I did some research (read: I googled “mind map”) and found
this website and this student’s
blog among others which support the notion of using mind maps. The image at the top of this post shows my original idea for the first unit in my Honors Chemistry class. Each part of the map would link to a lesson, a video, or assignment that relates to the overall learning goal. Instead of a list of tasks, as in Schoology or Google Classroom, the students now have a fully interactive map that shows how all the concepts are related to each other. They could, if they wanted, move the clickable bubbles around and arrange them however they feel will help them understand the material.
Even more nonlinearity
I eventually decided that some classes really lend themselves to this style of flipped content organization. I teach an Astronomy class that is quickly becoming more of a student-led research project and less of a traditional lecture-based class. This type of nonlinear online lesson arrangement is a much more effective format for students because now students make choices based more on their own learning. This format helps students draw connections and conclusions from the material, regardless of the order that they do the lessons. They see the learning goal on the mind map, and they use the lessons to achieve the goal. It helps me help my students make more informed decisions about their research project.
Then I realized –
Wow! – this type of organization could be used for all sorts of classes in which curriculum is organized by a common theme: history, language arts, foreign language, sciences.
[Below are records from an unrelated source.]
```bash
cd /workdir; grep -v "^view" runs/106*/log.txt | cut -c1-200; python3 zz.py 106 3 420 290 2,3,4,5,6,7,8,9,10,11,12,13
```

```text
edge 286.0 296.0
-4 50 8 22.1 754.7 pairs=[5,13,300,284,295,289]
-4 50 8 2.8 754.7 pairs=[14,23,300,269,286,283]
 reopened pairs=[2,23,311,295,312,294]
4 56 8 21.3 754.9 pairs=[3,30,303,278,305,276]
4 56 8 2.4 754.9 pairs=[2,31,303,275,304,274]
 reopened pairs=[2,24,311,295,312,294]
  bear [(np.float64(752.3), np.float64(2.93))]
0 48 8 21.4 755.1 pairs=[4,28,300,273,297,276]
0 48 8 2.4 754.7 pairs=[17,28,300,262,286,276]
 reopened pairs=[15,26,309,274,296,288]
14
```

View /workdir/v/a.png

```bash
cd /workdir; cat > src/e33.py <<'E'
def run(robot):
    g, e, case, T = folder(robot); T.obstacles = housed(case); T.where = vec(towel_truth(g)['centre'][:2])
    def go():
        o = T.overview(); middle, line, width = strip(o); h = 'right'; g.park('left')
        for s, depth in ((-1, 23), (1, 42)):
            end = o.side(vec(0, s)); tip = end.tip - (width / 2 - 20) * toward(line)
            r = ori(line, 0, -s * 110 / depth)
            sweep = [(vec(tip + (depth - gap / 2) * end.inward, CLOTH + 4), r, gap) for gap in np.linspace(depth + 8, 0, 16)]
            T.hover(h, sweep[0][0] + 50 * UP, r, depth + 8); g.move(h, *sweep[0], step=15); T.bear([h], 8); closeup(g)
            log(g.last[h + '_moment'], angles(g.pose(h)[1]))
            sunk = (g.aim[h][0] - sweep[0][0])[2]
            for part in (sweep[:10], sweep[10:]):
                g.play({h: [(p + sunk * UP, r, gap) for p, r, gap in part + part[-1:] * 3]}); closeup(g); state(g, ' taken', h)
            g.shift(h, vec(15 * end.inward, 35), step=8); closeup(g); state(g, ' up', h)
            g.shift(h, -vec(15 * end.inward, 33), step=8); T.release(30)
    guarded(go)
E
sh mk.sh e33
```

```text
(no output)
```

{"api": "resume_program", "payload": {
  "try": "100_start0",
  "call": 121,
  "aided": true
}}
For example, 6th grade students learn about river valley civilizations. In a flipped class, we don’t need to start with the most popular of the river valley civilizations and progress to the obscure. We can present all of them and let the students learn about them in any order they want. Students can then make connections using any of the civilizations and not just the few that were at the top of the list.
In language arts, students learn about how setting influences a story. Instead of presenting a list of books and setting and describing them, give the culminating activity as the center of the mind map, and provide all the example as branches off the center and have the students make their own connections that answer the question.
In foreign language, instead of curating lessons about German culture in a linear fashion, have the unit project described in the center and then have the supporting activities and videos branching off the center to encourage students to explore the material in any order and prioritize their own learning.
In many ways, technology has fundamentally changed education. In my session at
FlipCon 2016 I am going to provide an interactive session on developing a nonlinear curated library of material. At its pedagogical core, nonlinear curation is a way of providing our students with an improved learning environment for flipped class, because how we present material is just as important as what we present.